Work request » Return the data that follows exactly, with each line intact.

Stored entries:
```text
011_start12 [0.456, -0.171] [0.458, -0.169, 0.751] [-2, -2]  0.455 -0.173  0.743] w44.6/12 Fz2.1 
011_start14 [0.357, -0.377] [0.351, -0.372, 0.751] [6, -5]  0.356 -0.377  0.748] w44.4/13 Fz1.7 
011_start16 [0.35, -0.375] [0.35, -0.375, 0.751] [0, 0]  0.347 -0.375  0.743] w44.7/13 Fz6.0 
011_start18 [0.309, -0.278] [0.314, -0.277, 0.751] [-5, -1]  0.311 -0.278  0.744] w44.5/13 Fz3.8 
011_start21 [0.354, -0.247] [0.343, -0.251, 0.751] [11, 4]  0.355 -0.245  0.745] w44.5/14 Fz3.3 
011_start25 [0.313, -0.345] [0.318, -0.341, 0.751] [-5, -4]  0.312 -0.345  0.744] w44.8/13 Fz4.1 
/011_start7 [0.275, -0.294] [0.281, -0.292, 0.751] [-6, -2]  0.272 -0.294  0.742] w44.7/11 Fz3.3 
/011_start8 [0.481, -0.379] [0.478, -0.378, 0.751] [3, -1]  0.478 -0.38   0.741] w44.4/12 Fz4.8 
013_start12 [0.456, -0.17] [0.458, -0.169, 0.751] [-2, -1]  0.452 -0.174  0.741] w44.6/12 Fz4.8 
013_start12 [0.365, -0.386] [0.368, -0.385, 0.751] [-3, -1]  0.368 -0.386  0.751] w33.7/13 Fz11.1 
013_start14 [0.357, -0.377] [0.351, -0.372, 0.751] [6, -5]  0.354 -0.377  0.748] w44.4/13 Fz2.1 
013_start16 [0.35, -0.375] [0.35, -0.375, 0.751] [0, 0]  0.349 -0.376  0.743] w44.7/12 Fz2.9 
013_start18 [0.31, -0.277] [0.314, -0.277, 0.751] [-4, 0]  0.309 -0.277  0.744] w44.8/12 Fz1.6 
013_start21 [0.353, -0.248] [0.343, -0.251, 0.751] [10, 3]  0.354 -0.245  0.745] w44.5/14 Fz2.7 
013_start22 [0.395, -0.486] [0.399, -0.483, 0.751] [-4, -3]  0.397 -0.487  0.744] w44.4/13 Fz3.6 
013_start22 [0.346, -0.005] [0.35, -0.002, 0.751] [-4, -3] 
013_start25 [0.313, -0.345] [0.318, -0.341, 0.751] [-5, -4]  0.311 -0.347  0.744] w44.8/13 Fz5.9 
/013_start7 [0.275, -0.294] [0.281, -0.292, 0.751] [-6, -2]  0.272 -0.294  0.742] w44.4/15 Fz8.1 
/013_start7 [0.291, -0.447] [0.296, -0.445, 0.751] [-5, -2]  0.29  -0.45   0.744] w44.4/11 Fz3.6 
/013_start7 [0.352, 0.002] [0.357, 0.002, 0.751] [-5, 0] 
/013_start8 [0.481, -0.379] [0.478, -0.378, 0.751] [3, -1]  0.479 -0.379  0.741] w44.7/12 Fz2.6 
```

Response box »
```text
011_start12 [0.456, -0.171] [0.458, -0.169, 0.751] [-2, -2]  0.455 -0.173  0.743] w44.6/12 Fz2.1 
011_start14 [0.357, -0.377] [0.351, -0.372, 0.751] [6, -5]  0.356 -0.377  0.748] w44.4/13 Fz1.7 
011_start16 [0.35, -0.375] [0.35, -0.375, 0.751] [0, 0]  0.347 -0.375  0.743] w44.7/13 Fz6.0 
011_start18 [0.309, -0.278] [0.314, -0.277, 0.751] [-5, -1]  0.311 -0.278  0.744] w44.5/13 Fz3.8 
011_start21 [0.354, -0.247] [0.343, -0.251, 0.751] [11, 4]  0.355 -0.245  0.745] w44.5/14 Fz3.3 
011_start25 [0.313, -0.345] [0.318, -0.341, 0.751] [-5, -4]  0.312 -0.345  0.744] w44.8/13 Fz4.1 
/011_start7 [0.275, -0.294] [0.281, -0.292, 0.751] [-6, -2]  0.272 -0.294  0.742] w44.7/11 Fz3.3 
/011_start8 [0.481, -0.379] [0.478, -0.378, 0.751] [3, -1]  0.478 -0.38   0.741] w44.4/12 Fz4.8 
013_start12 [0.456, -0.17] [0.458, -0.169, 0.751] [-2, -1]  0.452 -0.174  0.741] w44.6/12 Fz4.8 
013_start12 [0.365, -0.386] [0.368, -0.385, 0.751] [-3, -1]  0.368 -0.386  0.751] w33.7/13 Fz11.1 
013_start14 [0.357, -0.377] [0.351, -0.372, 0.751] [6, -5]  0.354 -0.377  0.748] w44.4/13 Fz2.1 
013_start16 [0.35, -0.375] [0.35, -0.375, 0.751] [0, 0]  0.349 -0.376  0.743] w44.7/12 Fz2.9 
013_start18 [0.31, -0.277] [0.314, -0.277, 0.751] [-4, 0]  0.309 -0.277  0.744] w44.8/12 Fz1.6 
013_start21 [0.353, -0.248] [0.343, -0.251, 0.751] [10, 3]  0.354 -0.245  0.745] w44.5/14 Fz2.7 
013_start22 [0.395, -0.486] [0.399, -0.483, 0.751] [-4, -3]  0.397 -0.487  0.744] w44.4/13 Fz3.6 
013_start22 [0.346, -0.005] [0.35, -0.002, 0.751] [-4, -3] 
013_start25 [0.313, -0.345] [0.318, -0.341, 0.751] [-5, -4]  0.311 -0.347  0.744] w44.8/13 Fz5.9 
/013_start7 [0.275, -0.294] [0.281, -0.292, 0.751] [-6, -2]  0.272 -0.294  0.742] w44.4/15 Fz8.1 
/013_start7 [0.291, -0.447] [0.296, -0.445, 0.751] [-5, -2]  0.29  -0.45   0.744] w44.4/11 Fz3.6 
/013_start7 [0.352, 0.002] [0.357, 0.002, 0.751] [-5, 0] 
/013_start8 [0.481, -0.379] [0.478, -0.378, 0.751] [3, -1]  0.479 -0.379  0.741] w44.7/12 Fz2.6 
```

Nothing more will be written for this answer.